El mundo va pareciéndose cada día más al mundo al cual bajó el Hijo de Dios doloroso: tanto en la Iglesia como fuera de ella. Paganismo y fariseísmo.
No digo que haya defectado en la Fe, que haya de fallar en la Fe, pues posee contra eso la infalible prome­sa divina.
Pero Pedro pecó tres veces contra la caridad; y Caifás profetizó criminalmente a pesar suyo. Y así será en el fin.
Y cuando un enfermo dice que él está enfermo no hay que dudar, porque él siente su enfermedad.
Y él siente su enfermedad, porque cada una de sus células se siente pertenecer a un cuerpo que anda mal. Y la mayoría de las células no pueden decirlo.
Pero algunas pueden decirlo.

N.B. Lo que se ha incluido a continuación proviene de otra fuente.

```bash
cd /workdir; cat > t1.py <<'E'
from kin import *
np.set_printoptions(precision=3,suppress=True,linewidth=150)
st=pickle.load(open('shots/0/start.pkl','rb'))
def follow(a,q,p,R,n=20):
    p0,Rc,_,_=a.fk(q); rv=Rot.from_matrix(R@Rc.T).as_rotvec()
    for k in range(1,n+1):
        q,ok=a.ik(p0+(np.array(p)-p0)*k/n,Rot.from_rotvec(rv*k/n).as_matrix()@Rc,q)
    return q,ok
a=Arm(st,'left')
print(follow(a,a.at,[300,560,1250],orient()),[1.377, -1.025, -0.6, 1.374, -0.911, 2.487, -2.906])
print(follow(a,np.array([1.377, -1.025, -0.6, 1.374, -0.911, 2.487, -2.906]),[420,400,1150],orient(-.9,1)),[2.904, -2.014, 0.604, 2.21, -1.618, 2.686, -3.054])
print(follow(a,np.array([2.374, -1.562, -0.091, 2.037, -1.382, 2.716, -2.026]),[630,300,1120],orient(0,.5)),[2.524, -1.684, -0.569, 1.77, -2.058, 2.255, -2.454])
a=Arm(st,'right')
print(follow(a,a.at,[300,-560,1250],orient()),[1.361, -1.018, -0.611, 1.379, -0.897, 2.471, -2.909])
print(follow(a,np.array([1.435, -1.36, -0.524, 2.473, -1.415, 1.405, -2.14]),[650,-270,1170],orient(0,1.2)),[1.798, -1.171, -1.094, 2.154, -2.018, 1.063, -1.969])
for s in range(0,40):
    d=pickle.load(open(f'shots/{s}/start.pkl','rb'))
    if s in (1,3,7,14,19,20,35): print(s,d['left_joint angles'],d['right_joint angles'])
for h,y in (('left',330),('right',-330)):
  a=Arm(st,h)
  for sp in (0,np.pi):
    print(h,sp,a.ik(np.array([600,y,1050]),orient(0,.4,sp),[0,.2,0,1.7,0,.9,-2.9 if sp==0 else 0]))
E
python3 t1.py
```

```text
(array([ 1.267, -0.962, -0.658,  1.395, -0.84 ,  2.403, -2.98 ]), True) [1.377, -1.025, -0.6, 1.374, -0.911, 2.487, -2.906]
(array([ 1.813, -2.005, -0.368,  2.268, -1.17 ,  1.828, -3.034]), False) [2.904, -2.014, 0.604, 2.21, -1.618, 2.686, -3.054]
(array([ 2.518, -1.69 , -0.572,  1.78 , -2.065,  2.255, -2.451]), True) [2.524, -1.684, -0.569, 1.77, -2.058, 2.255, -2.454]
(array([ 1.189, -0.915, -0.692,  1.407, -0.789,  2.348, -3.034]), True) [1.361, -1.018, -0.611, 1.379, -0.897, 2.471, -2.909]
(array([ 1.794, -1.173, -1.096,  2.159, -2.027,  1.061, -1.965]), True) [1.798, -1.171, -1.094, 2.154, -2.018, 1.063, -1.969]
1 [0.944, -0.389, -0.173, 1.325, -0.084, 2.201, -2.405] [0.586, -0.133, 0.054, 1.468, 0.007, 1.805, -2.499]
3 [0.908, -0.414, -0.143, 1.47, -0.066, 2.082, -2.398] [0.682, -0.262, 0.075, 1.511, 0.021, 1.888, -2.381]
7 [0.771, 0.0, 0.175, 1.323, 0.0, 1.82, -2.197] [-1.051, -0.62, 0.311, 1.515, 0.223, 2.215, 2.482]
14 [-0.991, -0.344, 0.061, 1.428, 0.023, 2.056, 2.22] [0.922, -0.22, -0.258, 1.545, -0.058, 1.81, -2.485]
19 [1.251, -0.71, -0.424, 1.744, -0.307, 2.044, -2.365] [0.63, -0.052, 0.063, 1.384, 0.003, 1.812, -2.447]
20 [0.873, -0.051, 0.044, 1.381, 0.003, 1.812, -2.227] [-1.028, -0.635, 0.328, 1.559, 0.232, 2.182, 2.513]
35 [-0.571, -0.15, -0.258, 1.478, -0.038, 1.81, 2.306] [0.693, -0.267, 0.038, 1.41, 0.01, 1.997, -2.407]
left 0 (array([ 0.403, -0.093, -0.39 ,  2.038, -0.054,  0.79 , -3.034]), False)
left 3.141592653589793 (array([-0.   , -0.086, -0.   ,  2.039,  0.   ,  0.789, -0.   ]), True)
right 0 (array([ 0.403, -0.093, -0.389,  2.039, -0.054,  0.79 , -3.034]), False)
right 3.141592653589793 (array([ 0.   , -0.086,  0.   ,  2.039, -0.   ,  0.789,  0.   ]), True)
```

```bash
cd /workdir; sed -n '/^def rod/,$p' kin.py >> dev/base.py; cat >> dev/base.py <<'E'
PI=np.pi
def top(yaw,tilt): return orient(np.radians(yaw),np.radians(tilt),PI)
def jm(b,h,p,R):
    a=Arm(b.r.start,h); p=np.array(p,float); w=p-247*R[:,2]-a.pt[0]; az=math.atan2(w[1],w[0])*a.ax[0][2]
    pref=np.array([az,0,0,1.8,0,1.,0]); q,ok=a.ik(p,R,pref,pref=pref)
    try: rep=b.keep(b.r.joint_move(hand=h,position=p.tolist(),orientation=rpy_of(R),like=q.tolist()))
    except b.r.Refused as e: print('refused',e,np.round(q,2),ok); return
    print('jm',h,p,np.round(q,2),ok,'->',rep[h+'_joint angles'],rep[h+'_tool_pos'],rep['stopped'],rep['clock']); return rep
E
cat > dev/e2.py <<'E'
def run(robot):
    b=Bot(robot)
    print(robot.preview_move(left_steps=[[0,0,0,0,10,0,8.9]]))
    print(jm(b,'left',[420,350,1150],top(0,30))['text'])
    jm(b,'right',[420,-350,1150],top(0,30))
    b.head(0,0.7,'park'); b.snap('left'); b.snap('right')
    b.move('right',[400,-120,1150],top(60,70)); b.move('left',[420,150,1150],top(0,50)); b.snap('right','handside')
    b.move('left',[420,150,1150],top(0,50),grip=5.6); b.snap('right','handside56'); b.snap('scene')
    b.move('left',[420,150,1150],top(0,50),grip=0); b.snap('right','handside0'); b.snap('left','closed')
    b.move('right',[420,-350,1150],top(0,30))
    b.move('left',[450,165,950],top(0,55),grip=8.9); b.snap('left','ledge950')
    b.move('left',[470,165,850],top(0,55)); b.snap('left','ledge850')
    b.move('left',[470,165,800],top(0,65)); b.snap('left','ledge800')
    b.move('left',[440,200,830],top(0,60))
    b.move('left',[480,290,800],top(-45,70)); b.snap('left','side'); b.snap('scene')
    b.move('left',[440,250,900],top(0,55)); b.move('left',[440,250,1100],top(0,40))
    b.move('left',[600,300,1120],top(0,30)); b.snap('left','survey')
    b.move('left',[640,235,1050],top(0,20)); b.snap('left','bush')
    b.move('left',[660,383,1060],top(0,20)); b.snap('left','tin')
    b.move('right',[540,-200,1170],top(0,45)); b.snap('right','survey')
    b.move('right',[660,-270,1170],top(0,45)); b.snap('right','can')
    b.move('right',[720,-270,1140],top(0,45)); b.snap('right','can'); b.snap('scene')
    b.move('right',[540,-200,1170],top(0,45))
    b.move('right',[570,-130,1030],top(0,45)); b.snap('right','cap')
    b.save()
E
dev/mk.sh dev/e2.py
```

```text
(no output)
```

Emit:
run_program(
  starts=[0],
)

Y ésas son las células nerviosas. ¡Desdichadas células nerviosas!
¡Infelices células nerviosas, cuyo único oficio es tras­mitir al cerebro y dende a todo el cuerpo, que el cuerpo anda mal!
Y si no trasmiten, están muertas. Para ellas vale más morir que no trasmitir.
Los Signos se han cumplido. He aquí lo que yo ten­go que trasmitir so pena de muerte interna. Los Signos se han cumplido.

Leonardo Castellani, “los papeles de Benjamín Benavides”, Capítulo 1 “los Signos”.